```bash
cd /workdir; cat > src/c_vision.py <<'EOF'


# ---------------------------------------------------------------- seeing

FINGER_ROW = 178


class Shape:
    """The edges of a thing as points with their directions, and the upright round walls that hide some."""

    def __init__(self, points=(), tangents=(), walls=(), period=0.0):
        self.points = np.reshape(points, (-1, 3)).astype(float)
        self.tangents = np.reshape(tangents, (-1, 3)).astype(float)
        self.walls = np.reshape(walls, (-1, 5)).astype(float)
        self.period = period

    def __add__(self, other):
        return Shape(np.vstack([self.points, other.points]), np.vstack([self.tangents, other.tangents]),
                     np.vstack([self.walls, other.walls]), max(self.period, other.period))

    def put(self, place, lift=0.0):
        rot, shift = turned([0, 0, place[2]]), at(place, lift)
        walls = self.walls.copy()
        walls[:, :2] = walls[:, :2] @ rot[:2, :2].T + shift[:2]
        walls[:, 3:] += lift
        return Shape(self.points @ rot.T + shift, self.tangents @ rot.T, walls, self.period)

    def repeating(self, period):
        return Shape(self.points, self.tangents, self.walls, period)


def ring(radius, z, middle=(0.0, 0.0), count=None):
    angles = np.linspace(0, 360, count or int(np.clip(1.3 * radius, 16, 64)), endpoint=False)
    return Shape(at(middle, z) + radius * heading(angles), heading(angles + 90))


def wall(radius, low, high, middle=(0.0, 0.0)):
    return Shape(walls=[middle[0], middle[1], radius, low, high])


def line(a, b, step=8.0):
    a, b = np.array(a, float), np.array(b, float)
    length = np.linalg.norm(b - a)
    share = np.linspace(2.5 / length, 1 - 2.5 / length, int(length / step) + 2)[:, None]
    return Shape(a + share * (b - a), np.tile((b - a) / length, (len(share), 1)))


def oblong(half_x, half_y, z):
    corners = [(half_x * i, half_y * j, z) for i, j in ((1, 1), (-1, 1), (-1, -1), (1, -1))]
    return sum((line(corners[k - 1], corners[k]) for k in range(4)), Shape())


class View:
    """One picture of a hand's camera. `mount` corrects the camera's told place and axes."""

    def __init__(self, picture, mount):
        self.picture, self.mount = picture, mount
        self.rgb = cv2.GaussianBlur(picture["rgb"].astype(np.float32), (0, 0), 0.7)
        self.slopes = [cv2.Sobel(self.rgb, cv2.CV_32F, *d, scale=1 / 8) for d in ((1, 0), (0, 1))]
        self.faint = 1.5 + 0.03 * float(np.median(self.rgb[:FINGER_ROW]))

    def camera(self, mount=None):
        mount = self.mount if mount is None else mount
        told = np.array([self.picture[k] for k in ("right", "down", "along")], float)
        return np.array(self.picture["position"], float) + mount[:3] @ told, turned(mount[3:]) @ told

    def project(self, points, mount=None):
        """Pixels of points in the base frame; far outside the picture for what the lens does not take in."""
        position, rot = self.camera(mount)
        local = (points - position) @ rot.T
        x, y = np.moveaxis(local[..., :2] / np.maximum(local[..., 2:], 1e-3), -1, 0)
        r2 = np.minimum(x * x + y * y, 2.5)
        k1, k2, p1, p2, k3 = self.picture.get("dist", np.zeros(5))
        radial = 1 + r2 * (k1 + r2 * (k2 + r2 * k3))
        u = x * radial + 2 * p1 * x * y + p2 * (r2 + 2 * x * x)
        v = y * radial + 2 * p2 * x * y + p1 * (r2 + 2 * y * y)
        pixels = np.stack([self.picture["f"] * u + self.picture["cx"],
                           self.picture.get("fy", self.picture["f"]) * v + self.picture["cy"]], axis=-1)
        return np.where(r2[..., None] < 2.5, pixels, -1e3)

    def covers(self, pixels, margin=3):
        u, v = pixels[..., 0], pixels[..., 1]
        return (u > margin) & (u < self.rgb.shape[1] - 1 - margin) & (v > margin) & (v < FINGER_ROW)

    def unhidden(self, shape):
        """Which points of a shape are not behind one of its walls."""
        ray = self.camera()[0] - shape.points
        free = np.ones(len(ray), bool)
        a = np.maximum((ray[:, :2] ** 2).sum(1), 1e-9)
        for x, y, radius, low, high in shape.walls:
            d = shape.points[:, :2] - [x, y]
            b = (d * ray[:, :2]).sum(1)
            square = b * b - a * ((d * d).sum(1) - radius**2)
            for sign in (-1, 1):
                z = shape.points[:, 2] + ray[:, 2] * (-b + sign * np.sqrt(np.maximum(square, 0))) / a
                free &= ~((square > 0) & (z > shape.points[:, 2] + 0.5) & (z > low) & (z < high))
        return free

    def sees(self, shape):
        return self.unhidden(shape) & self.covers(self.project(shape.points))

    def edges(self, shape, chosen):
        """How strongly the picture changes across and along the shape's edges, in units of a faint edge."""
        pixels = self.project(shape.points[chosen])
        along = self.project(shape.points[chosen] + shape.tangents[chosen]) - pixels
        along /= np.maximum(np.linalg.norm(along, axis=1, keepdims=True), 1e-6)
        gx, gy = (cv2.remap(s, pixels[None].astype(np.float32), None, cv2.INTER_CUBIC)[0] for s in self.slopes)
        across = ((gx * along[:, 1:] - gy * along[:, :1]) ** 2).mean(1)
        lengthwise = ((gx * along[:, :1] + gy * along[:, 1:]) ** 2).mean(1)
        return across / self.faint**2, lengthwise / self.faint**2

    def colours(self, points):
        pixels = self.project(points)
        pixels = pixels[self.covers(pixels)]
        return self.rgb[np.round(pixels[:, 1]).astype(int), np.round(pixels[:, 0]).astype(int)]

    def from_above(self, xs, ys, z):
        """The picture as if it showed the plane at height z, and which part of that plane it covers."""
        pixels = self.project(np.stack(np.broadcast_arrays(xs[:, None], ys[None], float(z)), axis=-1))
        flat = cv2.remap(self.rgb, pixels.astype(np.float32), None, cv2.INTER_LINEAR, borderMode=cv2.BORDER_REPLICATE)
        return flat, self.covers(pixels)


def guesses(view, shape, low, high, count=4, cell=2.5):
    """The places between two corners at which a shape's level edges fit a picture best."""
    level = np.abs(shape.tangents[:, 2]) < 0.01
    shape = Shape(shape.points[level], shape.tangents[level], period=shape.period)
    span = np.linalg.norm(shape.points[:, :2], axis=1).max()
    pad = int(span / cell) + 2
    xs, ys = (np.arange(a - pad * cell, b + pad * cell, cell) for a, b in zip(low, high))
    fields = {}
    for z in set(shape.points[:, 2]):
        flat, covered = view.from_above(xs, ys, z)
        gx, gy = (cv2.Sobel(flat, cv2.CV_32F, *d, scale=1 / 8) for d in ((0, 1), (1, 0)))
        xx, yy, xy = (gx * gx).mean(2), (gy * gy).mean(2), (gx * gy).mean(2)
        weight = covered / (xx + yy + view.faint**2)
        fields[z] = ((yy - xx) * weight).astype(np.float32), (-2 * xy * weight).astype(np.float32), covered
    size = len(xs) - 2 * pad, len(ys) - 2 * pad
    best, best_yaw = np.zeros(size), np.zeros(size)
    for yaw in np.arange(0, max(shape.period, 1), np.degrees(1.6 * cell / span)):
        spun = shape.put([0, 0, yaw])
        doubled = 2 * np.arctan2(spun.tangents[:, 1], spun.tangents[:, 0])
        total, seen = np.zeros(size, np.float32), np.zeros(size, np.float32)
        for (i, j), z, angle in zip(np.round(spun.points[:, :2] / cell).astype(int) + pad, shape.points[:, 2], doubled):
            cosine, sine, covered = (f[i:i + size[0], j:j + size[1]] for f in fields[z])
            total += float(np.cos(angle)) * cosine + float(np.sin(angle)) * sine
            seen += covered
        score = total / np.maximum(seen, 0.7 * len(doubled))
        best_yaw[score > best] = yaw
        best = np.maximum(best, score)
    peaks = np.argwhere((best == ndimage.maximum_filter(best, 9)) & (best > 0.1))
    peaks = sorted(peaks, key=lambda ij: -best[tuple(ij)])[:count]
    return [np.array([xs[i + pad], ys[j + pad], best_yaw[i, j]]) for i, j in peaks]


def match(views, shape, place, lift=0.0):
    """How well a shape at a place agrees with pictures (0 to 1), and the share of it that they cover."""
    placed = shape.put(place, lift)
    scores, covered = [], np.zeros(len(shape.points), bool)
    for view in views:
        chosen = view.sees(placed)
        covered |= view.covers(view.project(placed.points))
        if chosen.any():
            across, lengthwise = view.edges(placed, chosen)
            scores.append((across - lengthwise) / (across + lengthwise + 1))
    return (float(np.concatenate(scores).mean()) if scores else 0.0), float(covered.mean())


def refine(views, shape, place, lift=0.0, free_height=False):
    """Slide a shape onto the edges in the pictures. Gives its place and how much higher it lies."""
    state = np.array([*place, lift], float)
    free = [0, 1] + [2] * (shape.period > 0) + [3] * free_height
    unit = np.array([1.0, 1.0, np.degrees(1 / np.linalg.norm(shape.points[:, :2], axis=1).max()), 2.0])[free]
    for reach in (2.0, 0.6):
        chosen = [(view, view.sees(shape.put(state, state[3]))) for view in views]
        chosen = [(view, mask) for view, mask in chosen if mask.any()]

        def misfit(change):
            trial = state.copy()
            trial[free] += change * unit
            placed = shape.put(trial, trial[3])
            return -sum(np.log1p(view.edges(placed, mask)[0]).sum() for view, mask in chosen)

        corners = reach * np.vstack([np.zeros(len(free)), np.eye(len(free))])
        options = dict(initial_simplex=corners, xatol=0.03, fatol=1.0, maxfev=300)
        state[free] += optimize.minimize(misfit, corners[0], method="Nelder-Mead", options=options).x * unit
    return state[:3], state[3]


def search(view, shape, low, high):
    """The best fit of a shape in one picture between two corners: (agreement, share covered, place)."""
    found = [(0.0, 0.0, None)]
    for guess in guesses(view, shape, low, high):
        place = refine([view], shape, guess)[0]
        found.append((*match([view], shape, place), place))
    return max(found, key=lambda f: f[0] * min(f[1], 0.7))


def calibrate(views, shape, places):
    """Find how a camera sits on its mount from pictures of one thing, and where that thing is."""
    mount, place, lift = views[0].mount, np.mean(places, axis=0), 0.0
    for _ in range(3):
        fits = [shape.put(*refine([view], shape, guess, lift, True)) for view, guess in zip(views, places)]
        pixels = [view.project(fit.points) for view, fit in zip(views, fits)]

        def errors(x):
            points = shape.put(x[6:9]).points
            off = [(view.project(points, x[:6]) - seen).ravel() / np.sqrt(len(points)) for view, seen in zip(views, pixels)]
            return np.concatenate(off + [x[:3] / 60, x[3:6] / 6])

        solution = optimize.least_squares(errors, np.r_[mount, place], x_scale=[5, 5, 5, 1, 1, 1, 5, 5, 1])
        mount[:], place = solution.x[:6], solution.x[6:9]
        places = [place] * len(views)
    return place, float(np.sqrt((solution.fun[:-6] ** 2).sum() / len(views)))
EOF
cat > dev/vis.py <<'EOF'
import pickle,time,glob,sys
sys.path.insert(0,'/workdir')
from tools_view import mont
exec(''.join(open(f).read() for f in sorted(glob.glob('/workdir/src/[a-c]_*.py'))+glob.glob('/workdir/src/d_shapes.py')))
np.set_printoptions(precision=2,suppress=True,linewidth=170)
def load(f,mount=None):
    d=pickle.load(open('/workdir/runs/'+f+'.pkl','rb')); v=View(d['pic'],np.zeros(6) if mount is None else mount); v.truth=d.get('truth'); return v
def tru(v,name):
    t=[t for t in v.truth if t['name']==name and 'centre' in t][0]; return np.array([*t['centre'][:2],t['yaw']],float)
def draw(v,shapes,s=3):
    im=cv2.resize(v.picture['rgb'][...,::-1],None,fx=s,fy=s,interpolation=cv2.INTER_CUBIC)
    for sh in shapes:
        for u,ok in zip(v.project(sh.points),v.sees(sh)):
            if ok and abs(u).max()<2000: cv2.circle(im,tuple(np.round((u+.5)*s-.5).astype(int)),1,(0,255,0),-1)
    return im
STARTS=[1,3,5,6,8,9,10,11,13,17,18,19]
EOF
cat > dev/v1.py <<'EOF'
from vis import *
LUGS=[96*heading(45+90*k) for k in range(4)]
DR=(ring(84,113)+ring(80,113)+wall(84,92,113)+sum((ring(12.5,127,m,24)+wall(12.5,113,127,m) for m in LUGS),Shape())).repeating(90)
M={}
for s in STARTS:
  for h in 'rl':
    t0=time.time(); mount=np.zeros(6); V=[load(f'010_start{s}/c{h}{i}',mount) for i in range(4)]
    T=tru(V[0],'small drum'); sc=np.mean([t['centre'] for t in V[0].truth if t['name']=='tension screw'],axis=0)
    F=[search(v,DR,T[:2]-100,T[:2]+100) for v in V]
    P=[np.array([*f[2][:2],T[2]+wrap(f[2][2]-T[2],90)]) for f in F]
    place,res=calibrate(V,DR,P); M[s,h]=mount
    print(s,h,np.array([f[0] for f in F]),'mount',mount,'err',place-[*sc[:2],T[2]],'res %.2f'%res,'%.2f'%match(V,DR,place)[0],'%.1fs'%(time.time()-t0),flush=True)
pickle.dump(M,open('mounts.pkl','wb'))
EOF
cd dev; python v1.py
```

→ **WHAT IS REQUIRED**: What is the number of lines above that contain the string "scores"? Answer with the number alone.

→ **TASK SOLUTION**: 3